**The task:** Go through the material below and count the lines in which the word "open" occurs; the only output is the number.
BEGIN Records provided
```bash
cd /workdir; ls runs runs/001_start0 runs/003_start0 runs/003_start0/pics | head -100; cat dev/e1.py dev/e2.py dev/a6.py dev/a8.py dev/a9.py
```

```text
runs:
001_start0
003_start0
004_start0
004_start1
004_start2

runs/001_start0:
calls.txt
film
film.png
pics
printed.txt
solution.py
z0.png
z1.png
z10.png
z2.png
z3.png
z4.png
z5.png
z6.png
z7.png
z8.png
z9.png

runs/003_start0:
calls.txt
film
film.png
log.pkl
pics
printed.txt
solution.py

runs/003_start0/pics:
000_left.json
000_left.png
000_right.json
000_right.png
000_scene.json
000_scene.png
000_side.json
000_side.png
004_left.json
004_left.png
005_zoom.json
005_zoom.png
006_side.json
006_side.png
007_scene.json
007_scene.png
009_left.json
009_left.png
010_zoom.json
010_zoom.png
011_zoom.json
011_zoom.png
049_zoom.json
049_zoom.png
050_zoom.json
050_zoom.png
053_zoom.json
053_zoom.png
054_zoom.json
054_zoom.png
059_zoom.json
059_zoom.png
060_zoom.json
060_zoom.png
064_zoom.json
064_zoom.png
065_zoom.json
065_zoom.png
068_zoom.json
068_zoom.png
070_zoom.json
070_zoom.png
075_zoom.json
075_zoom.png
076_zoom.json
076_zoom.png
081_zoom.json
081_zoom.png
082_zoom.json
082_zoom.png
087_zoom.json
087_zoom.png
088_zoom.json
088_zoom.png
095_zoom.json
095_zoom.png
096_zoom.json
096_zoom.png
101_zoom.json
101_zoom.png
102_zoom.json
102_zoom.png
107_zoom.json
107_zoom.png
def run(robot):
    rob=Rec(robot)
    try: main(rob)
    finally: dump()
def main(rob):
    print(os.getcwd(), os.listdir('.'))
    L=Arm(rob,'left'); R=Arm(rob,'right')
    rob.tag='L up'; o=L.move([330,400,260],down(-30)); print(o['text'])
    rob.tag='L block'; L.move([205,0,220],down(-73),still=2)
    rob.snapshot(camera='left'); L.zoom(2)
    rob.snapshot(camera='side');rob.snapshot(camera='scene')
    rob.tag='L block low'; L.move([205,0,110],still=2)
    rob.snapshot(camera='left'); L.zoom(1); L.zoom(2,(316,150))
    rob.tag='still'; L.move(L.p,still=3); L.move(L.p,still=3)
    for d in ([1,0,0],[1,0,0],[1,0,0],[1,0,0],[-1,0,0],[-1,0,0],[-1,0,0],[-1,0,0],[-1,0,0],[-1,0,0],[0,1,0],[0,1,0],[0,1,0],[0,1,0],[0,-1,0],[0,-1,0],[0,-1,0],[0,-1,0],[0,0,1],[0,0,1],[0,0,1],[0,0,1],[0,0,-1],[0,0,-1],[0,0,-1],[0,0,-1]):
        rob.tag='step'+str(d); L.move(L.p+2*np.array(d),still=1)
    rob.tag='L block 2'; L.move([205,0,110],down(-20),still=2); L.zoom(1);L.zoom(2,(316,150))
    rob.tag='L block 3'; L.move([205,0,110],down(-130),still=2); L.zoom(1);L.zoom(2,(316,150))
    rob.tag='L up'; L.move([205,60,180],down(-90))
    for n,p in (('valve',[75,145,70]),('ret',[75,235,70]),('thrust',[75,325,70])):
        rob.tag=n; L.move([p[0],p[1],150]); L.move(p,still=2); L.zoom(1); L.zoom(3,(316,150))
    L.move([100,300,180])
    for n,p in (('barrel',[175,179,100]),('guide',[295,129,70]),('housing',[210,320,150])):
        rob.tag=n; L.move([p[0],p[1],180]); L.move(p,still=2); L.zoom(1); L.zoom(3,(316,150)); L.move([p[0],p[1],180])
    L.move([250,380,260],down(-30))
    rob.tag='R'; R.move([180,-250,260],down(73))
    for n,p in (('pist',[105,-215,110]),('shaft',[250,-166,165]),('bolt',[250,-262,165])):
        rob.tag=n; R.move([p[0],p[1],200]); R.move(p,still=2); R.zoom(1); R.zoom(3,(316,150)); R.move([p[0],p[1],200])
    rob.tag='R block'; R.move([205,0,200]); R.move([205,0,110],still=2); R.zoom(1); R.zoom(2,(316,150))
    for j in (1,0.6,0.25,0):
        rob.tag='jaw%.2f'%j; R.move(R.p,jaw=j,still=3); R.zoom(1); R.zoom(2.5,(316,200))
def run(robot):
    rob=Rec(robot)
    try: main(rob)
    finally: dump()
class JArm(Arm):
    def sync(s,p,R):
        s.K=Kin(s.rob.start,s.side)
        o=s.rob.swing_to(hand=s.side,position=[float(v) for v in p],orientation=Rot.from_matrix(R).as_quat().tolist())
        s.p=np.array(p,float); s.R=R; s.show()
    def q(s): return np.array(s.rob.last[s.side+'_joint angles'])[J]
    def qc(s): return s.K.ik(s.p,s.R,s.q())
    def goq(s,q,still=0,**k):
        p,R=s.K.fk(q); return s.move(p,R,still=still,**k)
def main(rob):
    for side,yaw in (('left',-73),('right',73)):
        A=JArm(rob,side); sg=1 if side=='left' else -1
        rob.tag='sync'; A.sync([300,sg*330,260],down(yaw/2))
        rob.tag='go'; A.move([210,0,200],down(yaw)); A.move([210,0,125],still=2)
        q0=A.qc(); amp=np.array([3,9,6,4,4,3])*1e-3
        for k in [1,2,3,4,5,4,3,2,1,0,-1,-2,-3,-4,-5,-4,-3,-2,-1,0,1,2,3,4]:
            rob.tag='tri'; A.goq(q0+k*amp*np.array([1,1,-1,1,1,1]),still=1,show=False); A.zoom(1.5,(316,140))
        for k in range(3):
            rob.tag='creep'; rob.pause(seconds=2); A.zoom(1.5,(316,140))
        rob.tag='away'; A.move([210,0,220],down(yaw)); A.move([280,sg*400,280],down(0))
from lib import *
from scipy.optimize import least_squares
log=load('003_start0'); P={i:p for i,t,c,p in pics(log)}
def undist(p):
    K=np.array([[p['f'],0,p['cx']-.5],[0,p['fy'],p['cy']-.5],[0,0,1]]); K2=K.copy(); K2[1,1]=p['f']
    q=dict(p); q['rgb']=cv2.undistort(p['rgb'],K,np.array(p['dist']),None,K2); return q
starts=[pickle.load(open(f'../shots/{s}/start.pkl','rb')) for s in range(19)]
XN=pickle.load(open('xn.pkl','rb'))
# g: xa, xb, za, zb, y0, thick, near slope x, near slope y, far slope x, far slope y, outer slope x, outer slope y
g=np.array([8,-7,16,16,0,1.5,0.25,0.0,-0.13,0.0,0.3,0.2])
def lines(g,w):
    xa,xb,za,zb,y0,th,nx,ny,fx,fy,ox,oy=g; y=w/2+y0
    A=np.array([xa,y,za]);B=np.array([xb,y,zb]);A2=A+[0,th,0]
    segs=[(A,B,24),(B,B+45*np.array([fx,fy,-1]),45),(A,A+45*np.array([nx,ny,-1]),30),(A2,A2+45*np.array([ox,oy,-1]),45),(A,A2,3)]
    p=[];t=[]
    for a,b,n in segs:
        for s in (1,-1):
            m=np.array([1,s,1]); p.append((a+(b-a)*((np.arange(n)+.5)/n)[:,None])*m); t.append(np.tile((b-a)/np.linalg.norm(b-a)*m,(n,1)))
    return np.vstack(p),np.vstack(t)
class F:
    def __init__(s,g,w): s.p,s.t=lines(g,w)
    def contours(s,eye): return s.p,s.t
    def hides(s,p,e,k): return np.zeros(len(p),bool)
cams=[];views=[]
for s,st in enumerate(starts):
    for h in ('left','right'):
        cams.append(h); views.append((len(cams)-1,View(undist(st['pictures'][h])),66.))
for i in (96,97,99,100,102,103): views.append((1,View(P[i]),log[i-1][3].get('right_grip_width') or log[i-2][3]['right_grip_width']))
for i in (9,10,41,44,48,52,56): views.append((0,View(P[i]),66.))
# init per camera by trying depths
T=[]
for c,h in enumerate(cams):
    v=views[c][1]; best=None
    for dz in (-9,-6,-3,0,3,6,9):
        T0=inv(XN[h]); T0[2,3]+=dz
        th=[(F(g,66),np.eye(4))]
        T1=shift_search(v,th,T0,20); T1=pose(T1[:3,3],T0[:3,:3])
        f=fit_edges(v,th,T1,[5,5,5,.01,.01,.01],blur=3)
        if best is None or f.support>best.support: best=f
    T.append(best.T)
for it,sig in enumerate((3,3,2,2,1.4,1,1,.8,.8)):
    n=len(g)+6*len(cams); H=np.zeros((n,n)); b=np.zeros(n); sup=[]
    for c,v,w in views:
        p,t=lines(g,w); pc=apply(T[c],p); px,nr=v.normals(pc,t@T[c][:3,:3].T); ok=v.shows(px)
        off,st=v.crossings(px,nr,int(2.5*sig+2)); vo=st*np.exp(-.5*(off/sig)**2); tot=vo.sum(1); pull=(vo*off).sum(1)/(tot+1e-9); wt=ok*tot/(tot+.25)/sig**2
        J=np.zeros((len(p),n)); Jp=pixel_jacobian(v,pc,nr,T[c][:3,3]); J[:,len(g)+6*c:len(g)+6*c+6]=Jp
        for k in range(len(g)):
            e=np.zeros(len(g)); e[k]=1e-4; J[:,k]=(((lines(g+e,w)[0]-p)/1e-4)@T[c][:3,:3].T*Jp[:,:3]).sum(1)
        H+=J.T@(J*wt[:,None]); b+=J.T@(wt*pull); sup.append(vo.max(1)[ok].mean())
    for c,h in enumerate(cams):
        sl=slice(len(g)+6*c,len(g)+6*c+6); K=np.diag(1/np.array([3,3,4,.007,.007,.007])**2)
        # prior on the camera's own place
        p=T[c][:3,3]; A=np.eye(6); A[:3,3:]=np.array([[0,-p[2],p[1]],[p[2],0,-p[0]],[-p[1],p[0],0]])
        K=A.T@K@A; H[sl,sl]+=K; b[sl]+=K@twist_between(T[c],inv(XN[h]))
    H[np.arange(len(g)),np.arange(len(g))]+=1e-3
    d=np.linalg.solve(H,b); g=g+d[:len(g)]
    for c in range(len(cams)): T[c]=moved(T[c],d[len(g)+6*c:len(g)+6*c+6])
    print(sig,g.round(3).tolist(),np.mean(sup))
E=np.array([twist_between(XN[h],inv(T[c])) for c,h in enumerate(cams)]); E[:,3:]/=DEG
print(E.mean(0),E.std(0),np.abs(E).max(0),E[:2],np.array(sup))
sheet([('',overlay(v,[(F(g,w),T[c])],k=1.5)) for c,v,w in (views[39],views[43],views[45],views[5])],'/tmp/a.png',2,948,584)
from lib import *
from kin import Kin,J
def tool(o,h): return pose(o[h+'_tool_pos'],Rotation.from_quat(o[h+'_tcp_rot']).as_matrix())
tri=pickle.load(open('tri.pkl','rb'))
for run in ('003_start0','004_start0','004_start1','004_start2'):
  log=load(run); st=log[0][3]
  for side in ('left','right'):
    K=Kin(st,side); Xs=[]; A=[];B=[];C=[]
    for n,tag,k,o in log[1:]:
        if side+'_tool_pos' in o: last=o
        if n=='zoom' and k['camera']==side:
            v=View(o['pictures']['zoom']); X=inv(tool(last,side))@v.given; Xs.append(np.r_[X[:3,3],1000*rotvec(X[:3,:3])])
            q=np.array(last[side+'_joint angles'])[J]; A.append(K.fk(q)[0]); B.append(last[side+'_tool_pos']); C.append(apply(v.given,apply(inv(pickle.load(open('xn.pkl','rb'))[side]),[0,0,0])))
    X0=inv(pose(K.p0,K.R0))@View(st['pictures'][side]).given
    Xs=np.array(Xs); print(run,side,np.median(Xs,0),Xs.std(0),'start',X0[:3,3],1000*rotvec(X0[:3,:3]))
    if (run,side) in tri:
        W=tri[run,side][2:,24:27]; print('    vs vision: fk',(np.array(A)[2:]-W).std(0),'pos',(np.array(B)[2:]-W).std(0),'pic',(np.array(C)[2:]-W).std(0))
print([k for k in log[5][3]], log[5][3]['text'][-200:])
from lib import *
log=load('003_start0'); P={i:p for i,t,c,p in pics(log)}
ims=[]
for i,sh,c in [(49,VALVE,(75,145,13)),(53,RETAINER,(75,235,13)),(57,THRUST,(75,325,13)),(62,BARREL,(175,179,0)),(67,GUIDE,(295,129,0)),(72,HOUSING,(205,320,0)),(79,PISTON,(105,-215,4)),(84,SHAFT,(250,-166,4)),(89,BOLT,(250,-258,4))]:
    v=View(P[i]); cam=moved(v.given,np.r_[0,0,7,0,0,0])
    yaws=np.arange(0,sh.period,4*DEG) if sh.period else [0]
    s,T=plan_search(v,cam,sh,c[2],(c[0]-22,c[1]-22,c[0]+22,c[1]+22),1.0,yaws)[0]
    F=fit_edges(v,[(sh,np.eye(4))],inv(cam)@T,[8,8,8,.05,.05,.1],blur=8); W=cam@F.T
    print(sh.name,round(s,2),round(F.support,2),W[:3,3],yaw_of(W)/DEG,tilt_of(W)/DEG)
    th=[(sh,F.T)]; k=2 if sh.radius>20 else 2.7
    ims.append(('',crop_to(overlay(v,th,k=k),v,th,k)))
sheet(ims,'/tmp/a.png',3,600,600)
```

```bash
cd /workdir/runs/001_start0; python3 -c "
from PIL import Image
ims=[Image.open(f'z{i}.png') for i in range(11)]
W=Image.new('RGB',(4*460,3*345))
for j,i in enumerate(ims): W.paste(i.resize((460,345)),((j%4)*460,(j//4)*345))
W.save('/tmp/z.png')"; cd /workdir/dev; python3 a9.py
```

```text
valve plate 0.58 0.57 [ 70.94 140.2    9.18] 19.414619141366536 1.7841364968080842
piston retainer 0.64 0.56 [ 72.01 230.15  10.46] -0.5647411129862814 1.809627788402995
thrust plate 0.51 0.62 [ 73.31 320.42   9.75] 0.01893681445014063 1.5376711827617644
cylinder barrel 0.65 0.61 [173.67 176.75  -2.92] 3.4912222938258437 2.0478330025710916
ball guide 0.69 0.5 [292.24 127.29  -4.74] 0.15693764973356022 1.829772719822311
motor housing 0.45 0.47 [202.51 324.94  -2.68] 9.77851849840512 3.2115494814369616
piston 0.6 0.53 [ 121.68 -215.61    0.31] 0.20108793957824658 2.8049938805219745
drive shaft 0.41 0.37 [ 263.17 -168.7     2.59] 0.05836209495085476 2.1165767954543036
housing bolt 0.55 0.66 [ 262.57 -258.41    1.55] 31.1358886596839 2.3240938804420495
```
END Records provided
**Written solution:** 5